- Flag of Panama
- WA code: PAN

in Budapest, Hungary 19 August 2023 – 27 August 2023
- Competitors: 2 (1 man and 1 woman)
- Medals: Gold 0 Silver 0 Bronze 0 Total 0

World Athletics Championships appearances
- 1983; 1987; 1991; 1993; 1995; 1997; 1999; 2001; 2003; 2005; 2007; 2009; 2011; 2013; 2015; 2017; 2019; 2022; 2023;

= Panama at the 2023 World Athletics Championships =

Panama competed at the 2023 World Athletics Championships in Budapest, Hungary, from 19 to 27 August 2023. The athlete delegation of the country was composed of two competitors, hurdler Gianna Woodruff and sprinter Alonso Edward.

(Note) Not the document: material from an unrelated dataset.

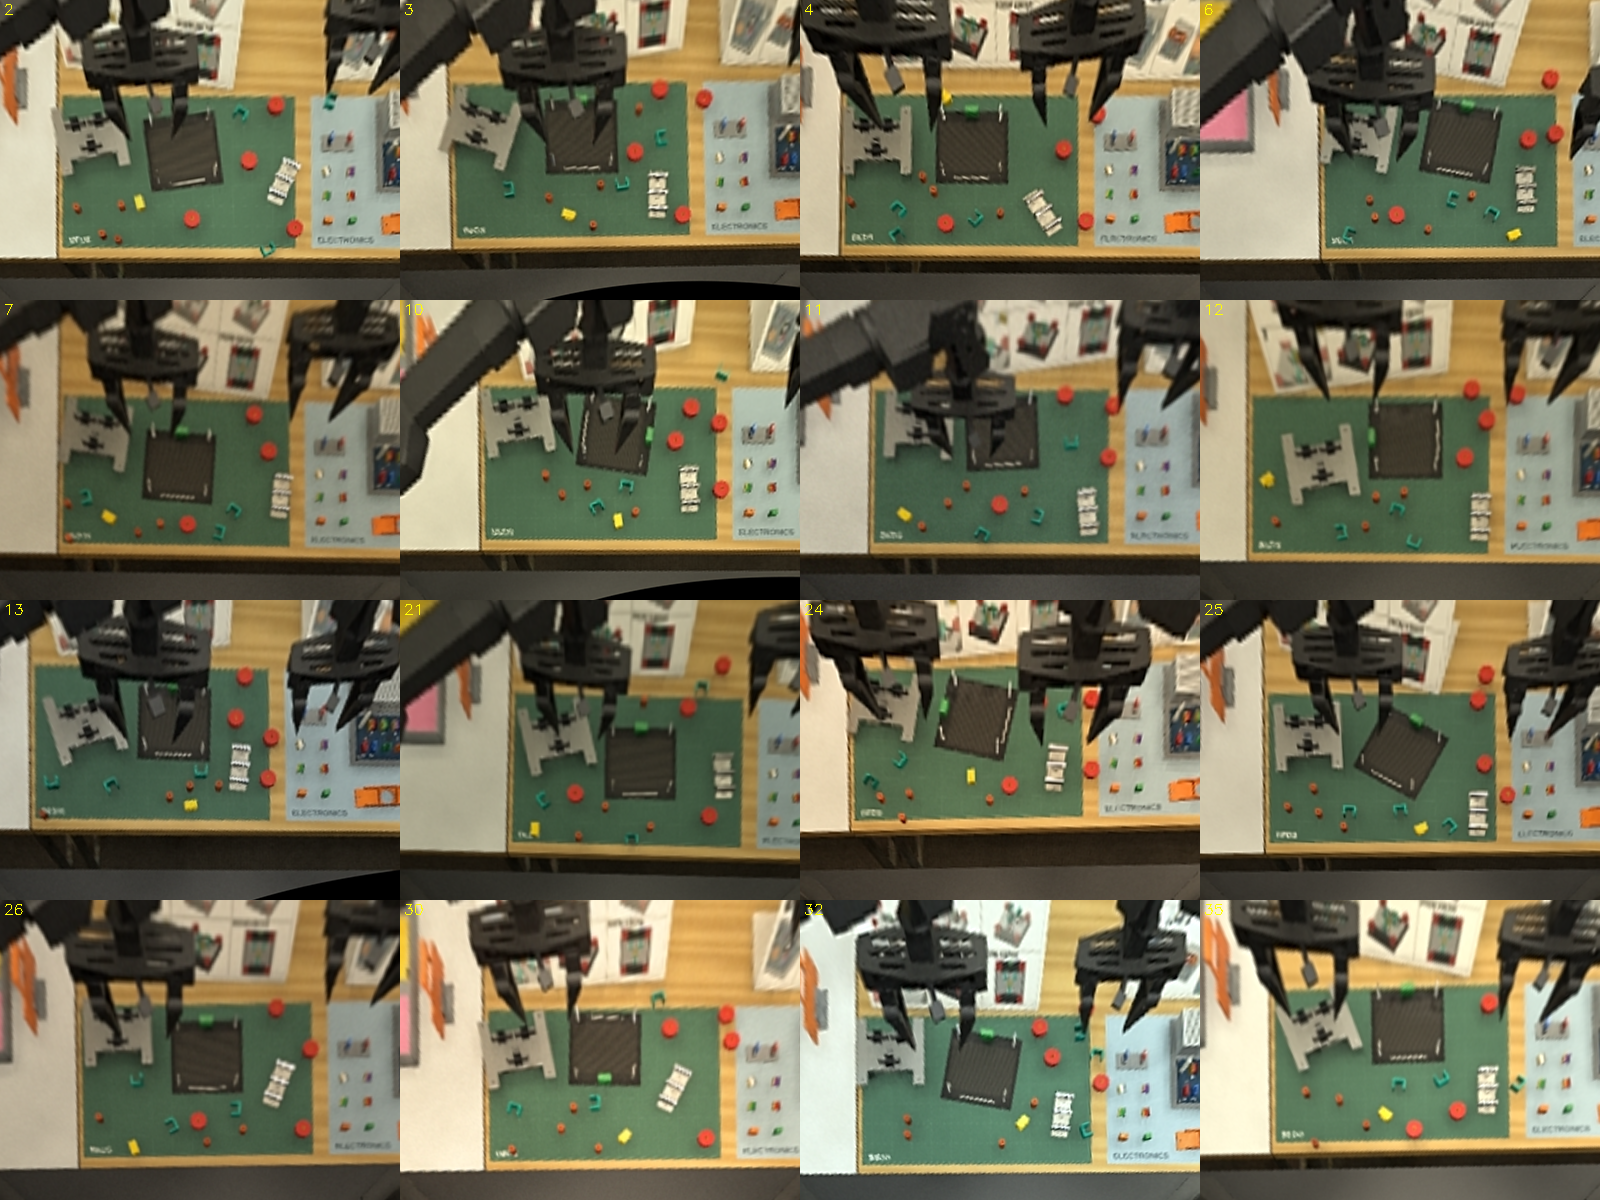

Woodruff qualified after she had achieved a time that was within the qualifying standard while Edward qualified through his World Athletics Ranking.

Woodruff was the first competitor for the nation, competing in the heats of the women's 400 metres hurdles. She finished third in the heat and advanced to the semifinals. In the semifinals, she placed fifth in her round and did not advance to the finals. Edward then competed in the heats of the men's 200 metres but was eliminated in the heats.
==Background==
The 2023 World Athletics Championships in Budapest, Hungary, were held from 19 to 27 August 2023. The Championships were held at the National Athletics Centre. To qualify for the World Championships, athletes had to reach an entry standard (e.g. time or distance), place in a specific position at select competitions, be a wild card entry, or qualify through their World Athletics Ranking at the end of the qualification period.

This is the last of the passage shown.